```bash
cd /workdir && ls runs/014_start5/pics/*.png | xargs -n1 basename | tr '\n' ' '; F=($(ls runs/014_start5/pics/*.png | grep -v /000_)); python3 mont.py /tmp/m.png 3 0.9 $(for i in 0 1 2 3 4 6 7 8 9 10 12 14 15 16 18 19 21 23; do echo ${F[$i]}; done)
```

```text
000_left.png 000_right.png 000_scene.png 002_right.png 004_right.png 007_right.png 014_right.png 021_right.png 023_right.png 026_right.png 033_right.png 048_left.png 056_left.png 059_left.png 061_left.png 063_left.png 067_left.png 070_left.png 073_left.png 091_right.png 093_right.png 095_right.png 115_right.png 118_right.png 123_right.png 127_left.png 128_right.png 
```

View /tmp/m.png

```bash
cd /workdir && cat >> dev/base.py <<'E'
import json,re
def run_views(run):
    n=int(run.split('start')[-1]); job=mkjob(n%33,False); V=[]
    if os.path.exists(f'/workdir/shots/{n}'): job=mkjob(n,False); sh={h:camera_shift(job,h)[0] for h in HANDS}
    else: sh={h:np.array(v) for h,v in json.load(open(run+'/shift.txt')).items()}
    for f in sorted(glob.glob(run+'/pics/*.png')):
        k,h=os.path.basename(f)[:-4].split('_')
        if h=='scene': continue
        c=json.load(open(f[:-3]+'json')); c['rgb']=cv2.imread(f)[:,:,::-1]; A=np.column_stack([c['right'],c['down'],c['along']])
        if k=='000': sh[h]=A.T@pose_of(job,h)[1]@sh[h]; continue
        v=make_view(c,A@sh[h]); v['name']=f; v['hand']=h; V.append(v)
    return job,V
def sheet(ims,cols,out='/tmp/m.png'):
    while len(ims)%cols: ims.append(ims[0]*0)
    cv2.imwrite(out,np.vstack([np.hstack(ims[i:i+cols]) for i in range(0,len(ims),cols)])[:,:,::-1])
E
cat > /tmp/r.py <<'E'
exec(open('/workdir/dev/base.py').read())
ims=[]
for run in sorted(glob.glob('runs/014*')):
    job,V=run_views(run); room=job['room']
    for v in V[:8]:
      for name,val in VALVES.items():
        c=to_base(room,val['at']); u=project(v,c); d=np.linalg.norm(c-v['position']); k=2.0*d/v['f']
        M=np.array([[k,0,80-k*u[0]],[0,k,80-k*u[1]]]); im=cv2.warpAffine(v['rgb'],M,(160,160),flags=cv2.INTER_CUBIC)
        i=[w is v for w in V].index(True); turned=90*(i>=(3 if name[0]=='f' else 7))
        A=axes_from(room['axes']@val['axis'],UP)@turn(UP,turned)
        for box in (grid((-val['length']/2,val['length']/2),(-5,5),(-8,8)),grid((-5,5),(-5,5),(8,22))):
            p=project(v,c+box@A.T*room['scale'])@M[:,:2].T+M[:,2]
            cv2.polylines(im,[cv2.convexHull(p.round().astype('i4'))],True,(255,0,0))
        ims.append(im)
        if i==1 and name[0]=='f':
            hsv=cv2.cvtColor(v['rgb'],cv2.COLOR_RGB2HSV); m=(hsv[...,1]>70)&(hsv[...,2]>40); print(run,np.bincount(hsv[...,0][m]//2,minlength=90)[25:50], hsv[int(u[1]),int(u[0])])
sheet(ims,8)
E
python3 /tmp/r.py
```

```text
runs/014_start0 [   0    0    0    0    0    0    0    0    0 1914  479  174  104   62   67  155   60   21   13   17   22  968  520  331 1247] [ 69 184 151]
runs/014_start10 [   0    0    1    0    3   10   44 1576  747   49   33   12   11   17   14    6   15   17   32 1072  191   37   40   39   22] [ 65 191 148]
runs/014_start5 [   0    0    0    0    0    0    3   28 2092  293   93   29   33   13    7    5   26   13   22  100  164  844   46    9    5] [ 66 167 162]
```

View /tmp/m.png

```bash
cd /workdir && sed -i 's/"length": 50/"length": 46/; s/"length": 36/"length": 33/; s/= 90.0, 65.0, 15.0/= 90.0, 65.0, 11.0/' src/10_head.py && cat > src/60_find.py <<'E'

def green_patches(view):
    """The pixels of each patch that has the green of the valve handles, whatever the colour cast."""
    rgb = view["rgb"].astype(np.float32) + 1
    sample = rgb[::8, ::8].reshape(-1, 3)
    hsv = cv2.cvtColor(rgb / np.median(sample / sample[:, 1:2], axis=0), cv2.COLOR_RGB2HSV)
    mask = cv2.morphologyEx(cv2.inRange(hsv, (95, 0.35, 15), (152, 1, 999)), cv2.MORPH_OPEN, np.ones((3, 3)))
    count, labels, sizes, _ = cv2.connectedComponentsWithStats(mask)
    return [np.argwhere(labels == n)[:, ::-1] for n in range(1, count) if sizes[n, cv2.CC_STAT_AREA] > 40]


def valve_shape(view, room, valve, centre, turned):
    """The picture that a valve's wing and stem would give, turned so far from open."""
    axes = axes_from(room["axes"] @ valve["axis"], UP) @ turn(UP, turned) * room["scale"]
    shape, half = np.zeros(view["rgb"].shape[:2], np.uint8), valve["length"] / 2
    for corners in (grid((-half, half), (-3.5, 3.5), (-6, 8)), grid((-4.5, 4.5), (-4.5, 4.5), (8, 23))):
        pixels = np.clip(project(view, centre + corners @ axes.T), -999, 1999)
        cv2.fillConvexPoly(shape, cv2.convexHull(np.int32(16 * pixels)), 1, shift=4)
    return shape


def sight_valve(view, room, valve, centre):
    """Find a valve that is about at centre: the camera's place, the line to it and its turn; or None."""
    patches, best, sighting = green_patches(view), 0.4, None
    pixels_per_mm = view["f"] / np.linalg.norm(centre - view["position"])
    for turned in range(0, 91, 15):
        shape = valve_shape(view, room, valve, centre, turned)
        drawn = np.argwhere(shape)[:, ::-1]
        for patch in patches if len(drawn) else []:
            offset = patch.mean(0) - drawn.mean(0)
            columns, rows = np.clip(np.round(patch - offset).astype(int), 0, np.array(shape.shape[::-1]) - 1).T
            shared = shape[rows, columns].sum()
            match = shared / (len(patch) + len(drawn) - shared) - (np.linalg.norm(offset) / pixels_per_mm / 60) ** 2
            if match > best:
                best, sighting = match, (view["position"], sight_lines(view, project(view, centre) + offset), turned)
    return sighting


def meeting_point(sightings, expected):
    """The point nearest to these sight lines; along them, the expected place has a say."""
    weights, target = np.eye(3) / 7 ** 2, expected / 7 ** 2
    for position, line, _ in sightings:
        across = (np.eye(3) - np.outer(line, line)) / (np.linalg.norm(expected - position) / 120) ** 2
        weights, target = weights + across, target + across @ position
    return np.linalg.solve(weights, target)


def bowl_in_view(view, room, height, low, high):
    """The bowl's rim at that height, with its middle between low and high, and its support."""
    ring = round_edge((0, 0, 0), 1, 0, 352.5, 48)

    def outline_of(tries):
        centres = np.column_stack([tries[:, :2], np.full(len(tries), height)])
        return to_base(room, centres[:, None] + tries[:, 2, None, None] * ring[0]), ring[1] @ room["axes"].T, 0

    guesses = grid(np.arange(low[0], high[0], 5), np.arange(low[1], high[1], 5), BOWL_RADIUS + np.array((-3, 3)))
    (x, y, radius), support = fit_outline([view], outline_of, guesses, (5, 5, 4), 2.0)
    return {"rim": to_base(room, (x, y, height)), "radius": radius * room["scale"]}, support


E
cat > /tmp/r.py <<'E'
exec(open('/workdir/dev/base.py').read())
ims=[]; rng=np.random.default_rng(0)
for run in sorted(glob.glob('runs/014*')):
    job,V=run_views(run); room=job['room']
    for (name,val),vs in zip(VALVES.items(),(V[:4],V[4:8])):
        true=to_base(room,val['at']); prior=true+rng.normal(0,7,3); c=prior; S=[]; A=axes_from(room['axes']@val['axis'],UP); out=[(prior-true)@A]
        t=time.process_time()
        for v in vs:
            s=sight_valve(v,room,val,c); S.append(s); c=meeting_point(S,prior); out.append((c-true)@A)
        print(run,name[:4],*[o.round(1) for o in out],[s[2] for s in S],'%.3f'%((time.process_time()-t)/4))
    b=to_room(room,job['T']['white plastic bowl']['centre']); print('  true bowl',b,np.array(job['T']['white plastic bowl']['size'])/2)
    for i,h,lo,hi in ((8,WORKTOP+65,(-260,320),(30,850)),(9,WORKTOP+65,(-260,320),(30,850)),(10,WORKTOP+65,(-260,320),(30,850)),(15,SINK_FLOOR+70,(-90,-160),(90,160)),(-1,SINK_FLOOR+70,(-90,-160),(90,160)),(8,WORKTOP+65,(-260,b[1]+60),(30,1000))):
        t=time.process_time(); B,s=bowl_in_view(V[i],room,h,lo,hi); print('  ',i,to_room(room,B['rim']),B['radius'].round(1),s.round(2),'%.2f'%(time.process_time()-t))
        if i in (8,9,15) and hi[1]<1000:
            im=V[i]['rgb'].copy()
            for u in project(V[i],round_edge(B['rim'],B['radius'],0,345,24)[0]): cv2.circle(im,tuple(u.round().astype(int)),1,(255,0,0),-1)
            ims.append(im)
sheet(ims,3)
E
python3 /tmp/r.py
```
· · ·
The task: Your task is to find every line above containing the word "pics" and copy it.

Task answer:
cd /workdir && ls runs/014_start5/pics/*.png | xargs -n1 basename | tr '\n' ' '; F=($(ls runs/014_start5/pics/*.png | grep -v /000_)); python3 mont.py /tmp/m.png 3 0.9 $(for i in 0 1 2 3 4 6 7 8 9 10 12 14 15 16 18 19 21 23; do echo ${F[$i]}; done)
    for f in sorted(glob.glob(run+'/pics/*.png')):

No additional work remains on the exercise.